- Location: Pararia (near Deoghar), Bihar (in present day Jharkhand), India
- Attack type: Rape
- Perpetrators: 40 members of local unit of Bihar Police force
- Charges: Gang Rape
- Verdict: All accused were released in 1989

= Pararia mass rape =

Caste-based rapes in Bihar, India

The Pararia mass rape was an incident of caste-based violence that affected several regions of Bihar, India, between the 1980s and 1990s. The incident took place in the village of Pararia, located 30 km from the temple town of Deoghar (in present day Jharkhand). Women from 26 families were gang-raped by a group of the Bihar Policemen. The victims were Yadavs, a caste classified as Other Backward Class in India.

==Incident==
In 1988, a patrol group of the Bihar Police raided the Yadav village of Pararia. At least 14 women (some sources say as high as 19 and as low as 5) aged between 13 and 50 were reported to have been gang-raped, and male family members were brutally beaten. The police also looted valuables, jewelry, and utensils from each house in the village. Nose rings and accessories worn by the women were forcefully removed, causing injury. A 76-year-old man, while trying to protect his daughter-in-law from being raped, was beaten and anally penetrated with a lathi—a thick bamboo stick. A few civilians stated that the rapes were in retaliation for the assault of a police constable a few days earlier, but the official response was it was done in response to the villagers' refusal to move for the Punasi dam project; some of the assaulted women took part in judicial proceedings. The judge presiding over the case, O.P. Sinha, said, "Radhia has stated that she was thrown on the ground on her back. Two chowkidars caught her legs and hands, and three policemen committed rape with[sic] her. The defense argued that such a posture at the time of rape was inconceivable ... I also find much weight in the argument."

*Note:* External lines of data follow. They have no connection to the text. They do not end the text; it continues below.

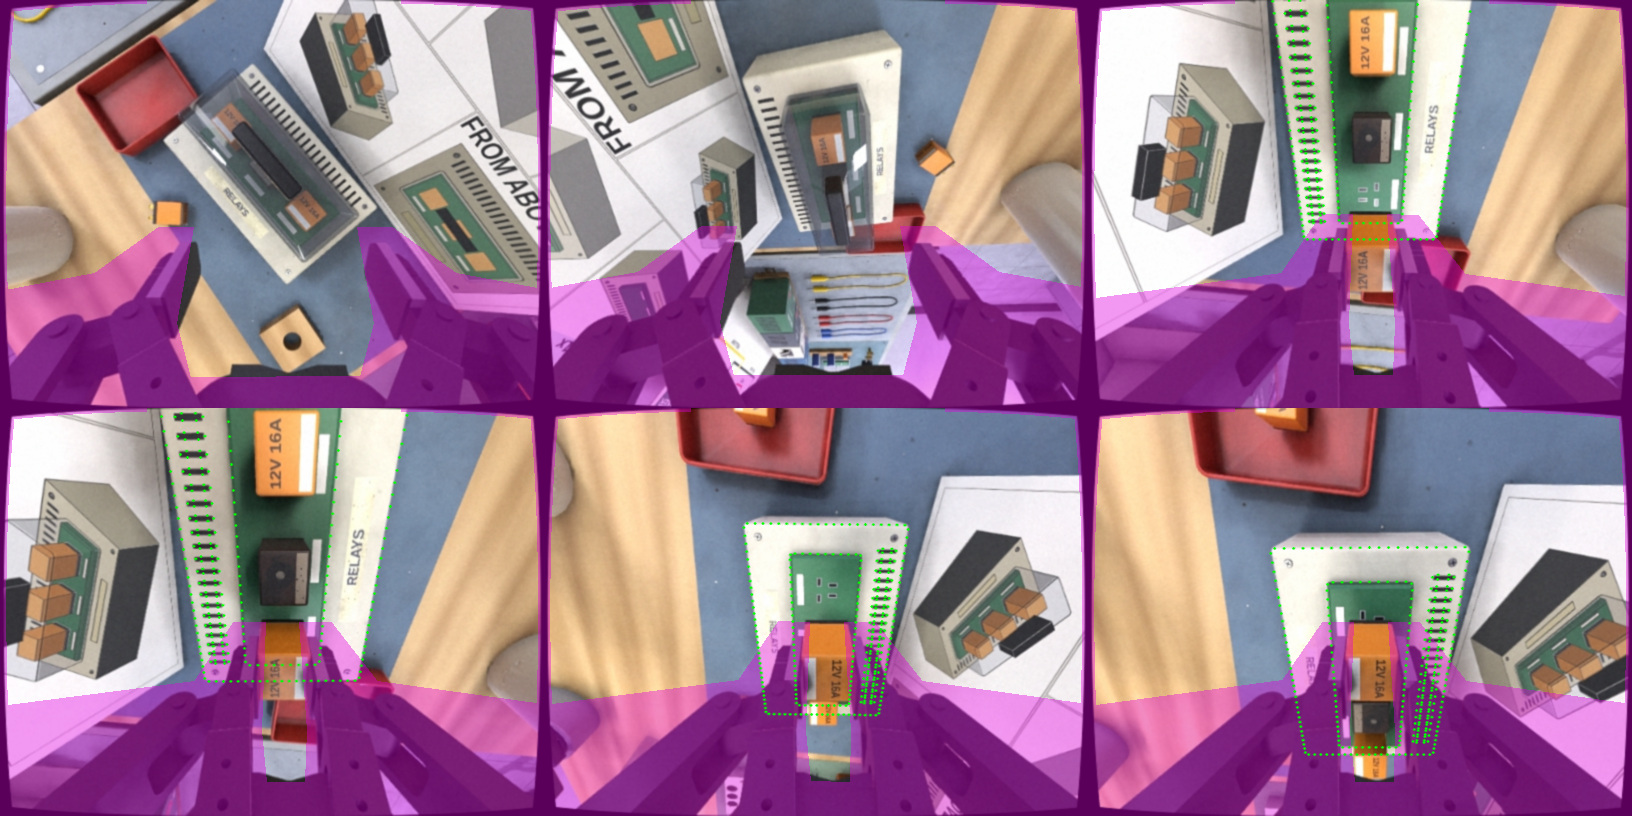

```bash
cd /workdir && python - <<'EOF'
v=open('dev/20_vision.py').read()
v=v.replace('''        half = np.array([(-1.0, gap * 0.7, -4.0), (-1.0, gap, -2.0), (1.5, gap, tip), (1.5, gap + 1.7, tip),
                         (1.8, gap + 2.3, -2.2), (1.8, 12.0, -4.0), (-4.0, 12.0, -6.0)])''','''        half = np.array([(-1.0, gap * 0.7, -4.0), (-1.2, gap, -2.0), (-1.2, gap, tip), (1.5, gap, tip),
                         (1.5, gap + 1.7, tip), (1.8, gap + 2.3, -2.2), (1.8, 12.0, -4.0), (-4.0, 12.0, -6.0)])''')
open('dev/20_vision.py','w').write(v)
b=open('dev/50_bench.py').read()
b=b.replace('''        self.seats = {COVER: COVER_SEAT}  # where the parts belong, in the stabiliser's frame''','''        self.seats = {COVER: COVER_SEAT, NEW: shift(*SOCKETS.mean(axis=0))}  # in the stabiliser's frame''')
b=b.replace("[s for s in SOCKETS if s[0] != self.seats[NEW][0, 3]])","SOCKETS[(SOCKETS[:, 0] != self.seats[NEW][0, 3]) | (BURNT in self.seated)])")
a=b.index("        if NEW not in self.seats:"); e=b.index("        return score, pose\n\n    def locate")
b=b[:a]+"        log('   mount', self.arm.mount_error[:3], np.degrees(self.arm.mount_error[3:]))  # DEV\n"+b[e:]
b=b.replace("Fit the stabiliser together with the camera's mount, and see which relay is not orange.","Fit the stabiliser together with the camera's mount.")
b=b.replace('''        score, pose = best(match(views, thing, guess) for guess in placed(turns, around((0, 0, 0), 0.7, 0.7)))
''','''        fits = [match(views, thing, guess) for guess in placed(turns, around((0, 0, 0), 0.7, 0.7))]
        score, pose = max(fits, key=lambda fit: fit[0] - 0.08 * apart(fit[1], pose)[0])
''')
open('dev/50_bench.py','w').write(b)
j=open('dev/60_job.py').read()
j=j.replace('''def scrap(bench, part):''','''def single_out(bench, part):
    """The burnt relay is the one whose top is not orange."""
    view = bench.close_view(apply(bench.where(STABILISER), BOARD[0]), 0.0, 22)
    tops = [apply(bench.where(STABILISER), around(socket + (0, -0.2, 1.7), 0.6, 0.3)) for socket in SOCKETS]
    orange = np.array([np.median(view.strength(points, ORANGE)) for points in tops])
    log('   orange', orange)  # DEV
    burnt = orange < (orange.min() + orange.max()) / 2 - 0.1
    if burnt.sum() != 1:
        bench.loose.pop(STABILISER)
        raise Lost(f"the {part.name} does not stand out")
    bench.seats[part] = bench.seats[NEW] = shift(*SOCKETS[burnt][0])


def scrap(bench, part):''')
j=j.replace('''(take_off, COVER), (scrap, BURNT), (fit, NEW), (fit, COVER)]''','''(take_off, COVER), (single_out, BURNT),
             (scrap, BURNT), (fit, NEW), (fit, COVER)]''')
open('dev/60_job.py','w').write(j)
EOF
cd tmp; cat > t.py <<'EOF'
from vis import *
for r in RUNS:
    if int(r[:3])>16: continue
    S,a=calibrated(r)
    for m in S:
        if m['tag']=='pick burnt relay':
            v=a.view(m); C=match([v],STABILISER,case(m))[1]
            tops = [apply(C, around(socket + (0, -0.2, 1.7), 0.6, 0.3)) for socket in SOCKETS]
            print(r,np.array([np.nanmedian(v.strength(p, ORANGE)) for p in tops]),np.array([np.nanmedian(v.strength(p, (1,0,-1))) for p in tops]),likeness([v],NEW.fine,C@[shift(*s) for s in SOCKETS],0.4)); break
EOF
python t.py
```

Over the case, the judge charged five police officers for "wrongful confinement" using force and 14 others for mass rape. It was one of the biggest alleged incidents of police excess in Bihar.

==Trial==
Chief Minister Bhagwat Jha Azad took steps to ensure justice, but the investigation primarily depended upon the policemen of Bihar Police Force, who remained ineffective. The judge presiding over the judicial proceeding concluded from the medical report that one of the victims, Nonia Devi, was examined, and dead sperm were detected in her vaginal smears. According to a report, the judge took the view of the defense lawyer that she had been separated from her husband long ago, and the judge declared her a "freelancer". However, an investigation by India Today revealed that she stayed with her husband Moti Yadav. Author Arthur Bonner, relying upon their investigation, states that her husband was not willing to leave her even after public shame, as they had a four-year-old child, and it was not his wife's fault that she was raped.

Sinha was claimed to have given controversial statements in the explanation of his verdict. India Today reported Sinha's concluding statements were: "It cannot be ruled out that these ladies might speak falsehood to get a sum of Rs 1,000, which was a huge sum for them."

Chief Minister Bhagwat Jha Azad distributed one thousand rupees (as compensation) to each of the victims, and the reconstruction of their demolished huts began. According to authors Lora Prabhu and Sara Pilot in their book The Fear that Stalks: Gender-based Violence in Public Spaces, the assault and misbehaviour of the police were not ruled out, but the rape charge was dismissed; as such, eight policemen and six chowkidars (village guards) accused of rape were acquitted after one year of imprisonment. Prabhu and Pilot further believe that the Pararia incident was the surest way to defile the entire community, just like any other incident of sexual assaults during caste and communal riots, as women carry the honour of the entire community and raping them is the surest way of causing humiliation and shame to an entire community.

Ranjit Bhushan, a professor of Jamia Milia Islamia, believes that the dominance of upper-caste landlords in contemporary Bihar and the isolation of villages like Pararia are the reasons behind inter-caste clashes and the vulnerability of women in such places.

==Aftermath==
It was originally thought that the victims of this incident were Dalits, but they were discovered to be Yadav women after a visit by officials. The incumbent government, as reported, announced that neither rape nor dacoity (banditry) had occurred. Veteran leader George Fernandes recommended that the government ensure proper relief to the victims' families and appoint special prosecutors to attend court proceedings, and suspended all the officials in the region, including the sitting superintendent of police. According to Fernandes, the chief minister's stance was apathetic, but a legislator named Hind Kesari Yadav organized a march of protesters from Pararia to Patna covering a distance of 200 km.

==In popular culture==
A movie directed by Sagri Chhabra, Rape As Assertion of Power, portrayed the incident at Pararia. The movie focuses on a village that is to be submerged under water for a major dam project, and the villagers protest for compensation. Rape is perpetrated to quell the protest by inflicting public shame on the stubborn villagers.